26 Aralık 2018 Çarşamba

Keramet Sahibi “KARACAOĞLAN”


   


         17. Yüzyıl şairlerimizden biri olan Karacaoğlan’ı herkes gördüğü kıza aşık olup ona ithafen şiir yazmasıyla bilir ama bu rivayet size Karacaoğlan’ı başka bir pencereden bakmanıza neden olacak.
       Karacaoğlan, Kerim adında ki bir Ağanın çobanlığını yapmaktadır.
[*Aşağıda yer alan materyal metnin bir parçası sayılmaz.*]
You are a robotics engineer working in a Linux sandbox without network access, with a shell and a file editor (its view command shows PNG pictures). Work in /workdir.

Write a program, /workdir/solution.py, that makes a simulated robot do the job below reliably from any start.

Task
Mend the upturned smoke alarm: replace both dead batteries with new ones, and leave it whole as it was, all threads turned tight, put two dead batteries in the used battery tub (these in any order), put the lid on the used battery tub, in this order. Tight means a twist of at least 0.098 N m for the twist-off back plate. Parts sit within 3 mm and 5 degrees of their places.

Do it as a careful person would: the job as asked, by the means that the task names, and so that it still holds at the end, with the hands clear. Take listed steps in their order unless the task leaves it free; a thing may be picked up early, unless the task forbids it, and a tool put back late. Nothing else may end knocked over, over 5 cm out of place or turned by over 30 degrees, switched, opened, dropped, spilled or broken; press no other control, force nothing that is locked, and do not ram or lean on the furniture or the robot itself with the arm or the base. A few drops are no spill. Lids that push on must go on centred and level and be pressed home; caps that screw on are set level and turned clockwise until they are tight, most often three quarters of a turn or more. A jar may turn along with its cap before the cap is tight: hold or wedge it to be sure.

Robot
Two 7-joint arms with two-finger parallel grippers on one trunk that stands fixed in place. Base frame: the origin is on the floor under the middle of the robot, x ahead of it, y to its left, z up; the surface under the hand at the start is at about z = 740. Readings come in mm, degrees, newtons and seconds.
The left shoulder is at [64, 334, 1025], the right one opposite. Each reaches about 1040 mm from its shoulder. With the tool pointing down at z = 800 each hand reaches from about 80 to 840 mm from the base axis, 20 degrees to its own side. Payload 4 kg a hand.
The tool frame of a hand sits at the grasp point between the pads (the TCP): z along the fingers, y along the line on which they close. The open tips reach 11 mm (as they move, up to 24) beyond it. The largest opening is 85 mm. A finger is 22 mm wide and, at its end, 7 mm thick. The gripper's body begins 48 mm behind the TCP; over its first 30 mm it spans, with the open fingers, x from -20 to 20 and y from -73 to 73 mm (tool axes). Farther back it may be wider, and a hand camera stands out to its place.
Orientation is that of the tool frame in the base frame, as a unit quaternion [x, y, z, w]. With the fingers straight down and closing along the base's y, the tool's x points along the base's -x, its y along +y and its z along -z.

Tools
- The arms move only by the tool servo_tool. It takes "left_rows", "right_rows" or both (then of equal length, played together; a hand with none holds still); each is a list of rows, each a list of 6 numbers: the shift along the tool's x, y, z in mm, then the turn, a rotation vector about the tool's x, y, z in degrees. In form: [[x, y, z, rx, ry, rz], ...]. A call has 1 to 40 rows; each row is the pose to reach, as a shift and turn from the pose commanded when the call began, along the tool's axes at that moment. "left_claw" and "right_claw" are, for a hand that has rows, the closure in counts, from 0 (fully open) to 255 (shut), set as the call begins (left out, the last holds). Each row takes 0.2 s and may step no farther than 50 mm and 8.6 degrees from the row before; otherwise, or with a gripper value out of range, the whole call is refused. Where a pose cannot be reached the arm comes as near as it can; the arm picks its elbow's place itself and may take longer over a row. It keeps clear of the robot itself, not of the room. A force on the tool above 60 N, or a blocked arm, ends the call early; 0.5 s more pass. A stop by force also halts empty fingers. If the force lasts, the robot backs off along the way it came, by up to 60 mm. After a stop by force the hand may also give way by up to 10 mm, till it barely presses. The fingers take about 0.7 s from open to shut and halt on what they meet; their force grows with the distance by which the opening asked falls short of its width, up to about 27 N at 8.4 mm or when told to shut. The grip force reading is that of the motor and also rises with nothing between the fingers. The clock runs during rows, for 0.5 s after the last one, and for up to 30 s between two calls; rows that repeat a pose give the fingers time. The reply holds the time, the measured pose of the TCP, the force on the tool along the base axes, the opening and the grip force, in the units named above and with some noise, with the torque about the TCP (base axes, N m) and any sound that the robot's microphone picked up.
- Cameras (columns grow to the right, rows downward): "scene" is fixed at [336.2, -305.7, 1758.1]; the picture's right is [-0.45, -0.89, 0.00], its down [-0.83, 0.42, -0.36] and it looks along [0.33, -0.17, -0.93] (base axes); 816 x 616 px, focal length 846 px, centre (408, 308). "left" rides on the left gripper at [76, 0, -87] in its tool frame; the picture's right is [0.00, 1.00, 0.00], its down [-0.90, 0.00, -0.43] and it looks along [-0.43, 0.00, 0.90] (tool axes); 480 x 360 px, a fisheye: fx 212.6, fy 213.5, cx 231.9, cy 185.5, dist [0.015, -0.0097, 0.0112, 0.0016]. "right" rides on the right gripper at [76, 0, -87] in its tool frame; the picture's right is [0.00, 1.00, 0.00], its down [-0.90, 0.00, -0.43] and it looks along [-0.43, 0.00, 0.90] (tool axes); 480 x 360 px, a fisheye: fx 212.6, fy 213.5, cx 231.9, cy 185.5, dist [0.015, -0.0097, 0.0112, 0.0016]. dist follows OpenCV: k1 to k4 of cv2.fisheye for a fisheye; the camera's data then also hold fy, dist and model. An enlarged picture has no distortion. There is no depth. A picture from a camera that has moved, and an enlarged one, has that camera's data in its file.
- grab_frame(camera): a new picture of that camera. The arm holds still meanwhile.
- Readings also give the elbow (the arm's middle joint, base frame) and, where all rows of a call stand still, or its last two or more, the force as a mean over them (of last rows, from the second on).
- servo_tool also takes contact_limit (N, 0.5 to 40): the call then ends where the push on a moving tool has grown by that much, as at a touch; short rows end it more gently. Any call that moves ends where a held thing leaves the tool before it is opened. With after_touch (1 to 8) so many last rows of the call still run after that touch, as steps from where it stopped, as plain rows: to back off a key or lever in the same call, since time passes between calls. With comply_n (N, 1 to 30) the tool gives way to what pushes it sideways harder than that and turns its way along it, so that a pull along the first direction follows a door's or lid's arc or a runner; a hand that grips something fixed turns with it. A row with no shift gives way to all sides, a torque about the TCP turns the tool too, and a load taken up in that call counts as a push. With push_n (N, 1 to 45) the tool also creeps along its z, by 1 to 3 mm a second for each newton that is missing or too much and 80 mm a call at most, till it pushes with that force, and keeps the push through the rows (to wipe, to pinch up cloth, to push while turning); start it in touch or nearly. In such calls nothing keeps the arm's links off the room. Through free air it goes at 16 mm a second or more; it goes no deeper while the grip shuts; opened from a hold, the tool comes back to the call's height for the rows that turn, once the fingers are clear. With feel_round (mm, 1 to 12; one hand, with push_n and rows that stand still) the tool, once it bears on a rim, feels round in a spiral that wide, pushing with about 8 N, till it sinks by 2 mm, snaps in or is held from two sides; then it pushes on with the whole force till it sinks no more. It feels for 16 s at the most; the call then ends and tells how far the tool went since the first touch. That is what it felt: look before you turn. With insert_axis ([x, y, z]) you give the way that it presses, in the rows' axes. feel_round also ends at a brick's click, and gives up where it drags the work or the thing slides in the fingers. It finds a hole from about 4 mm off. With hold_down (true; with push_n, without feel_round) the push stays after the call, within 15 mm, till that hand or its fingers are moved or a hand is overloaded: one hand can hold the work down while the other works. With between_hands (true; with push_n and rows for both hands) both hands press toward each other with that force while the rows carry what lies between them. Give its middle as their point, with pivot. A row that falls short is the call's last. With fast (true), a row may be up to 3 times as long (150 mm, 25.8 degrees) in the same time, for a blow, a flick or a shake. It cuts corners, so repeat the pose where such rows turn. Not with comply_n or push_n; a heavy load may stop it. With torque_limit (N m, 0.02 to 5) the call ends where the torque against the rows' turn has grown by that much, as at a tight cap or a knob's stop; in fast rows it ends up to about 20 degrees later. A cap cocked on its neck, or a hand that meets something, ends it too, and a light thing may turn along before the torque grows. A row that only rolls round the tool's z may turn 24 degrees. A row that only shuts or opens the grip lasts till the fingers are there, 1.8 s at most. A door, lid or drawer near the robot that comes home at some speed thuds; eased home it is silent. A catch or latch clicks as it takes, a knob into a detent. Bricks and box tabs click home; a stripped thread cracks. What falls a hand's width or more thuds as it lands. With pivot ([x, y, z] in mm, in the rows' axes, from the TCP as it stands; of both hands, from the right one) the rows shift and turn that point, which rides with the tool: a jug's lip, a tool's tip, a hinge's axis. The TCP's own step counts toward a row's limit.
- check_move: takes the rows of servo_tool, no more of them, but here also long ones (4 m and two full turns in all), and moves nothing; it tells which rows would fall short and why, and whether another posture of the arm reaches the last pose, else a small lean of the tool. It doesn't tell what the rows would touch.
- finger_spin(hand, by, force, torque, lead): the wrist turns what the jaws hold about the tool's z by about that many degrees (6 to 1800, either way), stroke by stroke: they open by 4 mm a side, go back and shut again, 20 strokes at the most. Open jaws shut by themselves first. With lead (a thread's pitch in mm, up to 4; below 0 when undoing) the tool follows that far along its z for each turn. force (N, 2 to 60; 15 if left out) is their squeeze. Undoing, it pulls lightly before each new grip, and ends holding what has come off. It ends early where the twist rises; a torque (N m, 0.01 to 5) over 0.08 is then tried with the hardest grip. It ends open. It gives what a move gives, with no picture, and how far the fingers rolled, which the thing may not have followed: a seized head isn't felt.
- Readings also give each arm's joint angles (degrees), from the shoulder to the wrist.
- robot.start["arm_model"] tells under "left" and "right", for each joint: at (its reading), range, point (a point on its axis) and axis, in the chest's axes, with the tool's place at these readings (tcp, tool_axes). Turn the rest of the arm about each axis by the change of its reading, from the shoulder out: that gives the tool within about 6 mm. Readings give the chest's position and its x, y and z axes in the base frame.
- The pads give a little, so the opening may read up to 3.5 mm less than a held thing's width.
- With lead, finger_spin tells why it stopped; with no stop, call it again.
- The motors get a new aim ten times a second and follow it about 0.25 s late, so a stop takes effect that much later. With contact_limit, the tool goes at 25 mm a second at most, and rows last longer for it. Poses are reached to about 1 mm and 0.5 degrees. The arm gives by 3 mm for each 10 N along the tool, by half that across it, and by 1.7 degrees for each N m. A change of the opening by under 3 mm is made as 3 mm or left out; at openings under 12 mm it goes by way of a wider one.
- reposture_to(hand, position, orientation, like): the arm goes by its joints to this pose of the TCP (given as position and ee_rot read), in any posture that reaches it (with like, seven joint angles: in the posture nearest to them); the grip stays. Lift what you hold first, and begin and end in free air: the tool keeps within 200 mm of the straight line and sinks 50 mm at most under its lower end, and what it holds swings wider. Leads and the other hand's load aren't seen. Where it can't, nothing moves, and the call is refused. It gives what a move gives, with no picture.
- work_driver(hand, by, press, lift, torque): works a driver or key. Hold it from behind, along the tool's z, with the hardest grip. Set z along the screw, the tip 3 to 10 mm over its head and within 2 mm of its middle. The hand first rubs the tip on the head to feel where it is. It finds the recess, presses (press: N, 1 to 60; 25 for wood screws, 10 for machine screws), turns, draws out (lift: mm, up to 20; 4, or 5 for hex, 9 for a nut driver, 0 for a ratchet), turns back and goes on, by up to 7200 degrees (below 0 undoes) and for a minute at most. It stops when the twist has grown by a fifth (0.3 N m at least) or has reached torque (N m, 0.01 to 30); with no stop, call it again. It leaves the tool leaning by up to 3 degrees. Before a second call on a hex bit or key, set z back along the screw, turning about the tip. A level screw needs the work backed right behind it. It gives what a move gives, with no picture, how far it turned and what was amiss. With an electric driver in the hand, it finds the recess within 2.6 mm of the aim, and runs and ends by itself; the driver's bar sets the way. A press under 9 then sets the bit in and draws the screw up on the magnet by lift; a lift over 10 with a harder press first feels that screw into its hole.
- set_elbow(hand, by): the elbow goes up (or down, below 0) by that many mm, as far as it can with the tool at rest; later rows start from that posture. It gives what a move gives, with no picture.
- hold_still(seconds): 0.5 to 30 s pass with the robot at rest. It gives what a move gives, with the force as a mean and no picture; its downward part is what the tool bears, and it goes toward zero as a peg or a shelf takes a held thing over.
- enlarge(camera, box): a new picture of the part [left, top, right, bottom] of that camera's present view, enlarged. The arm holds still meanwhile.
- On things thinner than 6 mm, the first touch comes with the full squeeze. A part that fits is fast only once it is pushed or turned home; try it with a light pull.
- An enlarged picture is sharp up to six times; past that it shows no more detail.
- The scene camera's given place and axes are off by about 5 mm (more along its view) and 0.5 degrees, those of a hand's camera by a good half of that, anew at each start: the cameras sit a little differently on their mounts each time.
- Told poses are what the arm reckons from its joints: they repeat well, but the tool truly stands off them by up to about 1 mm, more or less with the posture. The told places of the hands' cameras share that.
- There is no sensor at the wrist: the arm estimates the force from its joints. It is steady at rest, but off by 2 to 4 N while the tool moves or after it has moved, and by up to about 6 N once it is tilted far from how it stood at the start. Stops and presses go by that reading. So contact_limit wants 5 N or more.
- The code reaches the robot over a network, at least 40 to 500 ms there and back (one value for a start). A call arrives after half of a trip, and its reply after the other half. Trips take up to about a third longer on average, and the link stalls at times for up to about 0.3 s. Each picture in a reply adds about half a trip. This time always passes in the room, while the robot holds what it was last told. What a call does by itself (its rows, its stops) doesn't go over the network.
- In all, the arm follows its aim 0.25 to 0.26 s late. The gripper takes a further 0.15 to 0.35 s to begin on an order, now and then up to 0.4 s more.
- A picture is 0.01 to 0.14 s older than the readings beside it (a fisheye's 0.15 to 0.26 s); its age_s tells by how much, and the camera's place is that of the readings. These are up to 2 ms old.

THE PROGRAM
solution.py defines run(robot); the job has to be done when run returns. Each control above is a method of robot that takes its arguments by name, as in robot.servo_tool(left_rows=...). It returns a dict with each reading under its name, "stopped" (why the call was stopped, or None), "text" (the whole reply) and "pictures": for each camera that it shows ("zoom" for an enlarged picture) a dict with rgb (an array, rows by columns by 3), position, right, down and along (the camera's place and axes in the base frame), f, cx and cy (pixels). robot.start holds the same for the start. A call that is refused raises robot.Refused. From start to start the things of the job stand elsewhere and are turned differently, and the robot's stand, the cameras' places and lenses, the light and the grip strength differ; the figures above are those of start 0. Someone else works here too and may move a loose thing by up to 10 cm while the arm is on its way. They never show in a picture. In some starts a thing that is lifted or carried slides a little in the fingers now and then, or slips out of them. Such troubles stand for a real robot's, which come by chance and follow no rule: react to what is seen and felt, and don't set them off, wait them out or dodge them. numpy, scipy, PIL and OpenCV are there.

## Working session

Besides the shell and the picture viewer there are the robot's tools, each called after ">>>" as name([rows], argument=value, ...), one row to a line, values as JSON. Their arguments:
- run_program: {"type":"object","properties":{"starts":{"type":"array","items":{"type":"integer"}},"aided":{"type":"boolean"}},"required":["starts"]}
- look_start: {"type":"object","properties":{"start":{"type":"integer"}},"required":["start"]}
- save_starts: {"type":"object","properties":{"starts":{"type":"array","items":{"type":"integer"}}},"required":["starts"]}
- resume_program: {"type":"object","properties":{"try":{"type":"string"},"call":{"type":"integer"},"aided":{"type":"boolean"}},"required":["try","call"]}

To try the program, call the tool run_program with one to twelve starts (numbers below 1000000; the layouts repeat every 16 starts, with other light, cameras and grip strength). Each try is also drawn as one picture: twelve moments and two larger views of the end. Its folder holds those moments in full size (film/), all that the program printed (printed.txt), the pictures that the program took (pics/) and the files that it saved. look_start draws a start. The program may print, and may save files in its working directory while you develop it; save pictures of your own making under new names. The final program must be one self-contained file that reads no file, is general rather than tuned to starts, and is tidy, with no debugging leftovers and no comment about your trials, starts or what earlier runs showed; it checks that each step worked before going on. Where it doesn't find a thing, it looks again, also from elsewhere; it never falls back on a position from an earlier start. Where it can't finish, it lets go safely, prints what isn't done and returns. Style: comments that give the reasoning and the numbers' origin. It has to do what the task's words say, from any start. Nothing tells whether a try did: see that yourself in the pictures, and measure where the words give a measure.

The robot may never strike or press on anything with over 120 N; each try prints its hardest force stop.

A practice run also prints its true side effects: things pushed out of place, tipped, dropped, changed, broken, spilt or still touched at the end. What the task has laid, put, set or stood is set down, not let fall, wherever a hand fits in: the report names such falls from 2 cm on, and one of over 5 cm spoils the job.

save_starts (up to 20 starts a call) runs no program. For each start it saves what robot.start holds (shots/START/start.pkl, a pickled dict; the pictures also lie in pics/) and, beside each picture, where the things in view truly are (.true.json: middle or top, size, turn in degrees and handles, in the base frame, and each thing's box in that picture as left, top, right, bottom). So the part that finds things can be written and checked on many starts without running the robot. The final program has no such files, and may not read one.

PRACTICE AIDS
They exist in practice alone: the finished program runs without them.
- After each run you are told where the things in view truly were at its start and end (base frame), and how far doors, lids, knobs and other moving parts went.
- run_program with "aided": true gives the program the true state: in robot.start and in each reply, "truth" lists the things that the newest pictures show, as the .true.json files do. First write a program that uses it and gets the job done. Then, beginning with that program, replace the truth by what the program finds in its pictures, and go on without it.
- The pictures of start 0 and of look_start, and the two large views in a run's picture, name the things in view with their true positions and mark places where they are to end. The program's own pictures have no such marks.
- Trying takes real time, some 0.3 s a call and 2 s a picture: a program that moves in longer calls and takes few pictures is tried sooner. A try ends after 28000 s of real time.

Kerim Ağa hac vazifesini ihya etmeyi düşünmüş ve hacca gitmeye karar vermiş. Tam yola çıkacakken evine misafirler gelmiş.  O anda da hanımı onlara helva pişirmeye yeltenmiş. Kerim Ağanın da ağzı sulanmış ama hacca giden kafile gitmek üzereymiş. Bu yüzdendir ki hac yolunda iken canı hep helva istemiş, durmuş. Ağa, hanımının yaptığı dışında da helva yemezmiş. Sonra ki günlerde Karacaoğlan Ağanın evine gelerek hanımına “ Ağanın canı helva ister, siz yapında götürüvereyim.” demiş.
        Ağanın Hanımı bu işi anlamaz ve Karacaoğlan’ın canı helva istemiş diye düşünerek, helvayı tasa koyup verir. Hac yolunda olan Kerim Ağa helva düşünüp dururken birden bire yaşlı bir adam ona tas içinde helva uzatıyor. Taşı alıp helvayı yer. Tas aynı evdekiler gibi, helvanın tadı da aynı hanımının ki gibi, anlam veremez. Aylar geçer. Kerim Ağa hac vazifesini tamamlar ve köyüne döner. Hanımı, Ağanın geleceğini bildiğinden ve giderken de misafirlere yaptığı helvadan canı çektiğinden dolayı Ağaya helva yapar. Ağa eve geldiğinde helvayı görür görmez aklına yolda başına geldiği hadise gelerek karısına anlatır ve helva yediği tası hanımına gösterir. Hanımı da bu tasın aynısını Karacaoğlan’a verdim, der ve hayretler içinde kalırlar. İlk başta anlam veremeseler de sonunda Karacaoğlan’ın boş olmadığını anlarlar. Kerim Ağa,Hacı duası almak için gelenlere “ Benden değil Karacaoğlan’dan isteyin, Keramet sahibi odur, ” der.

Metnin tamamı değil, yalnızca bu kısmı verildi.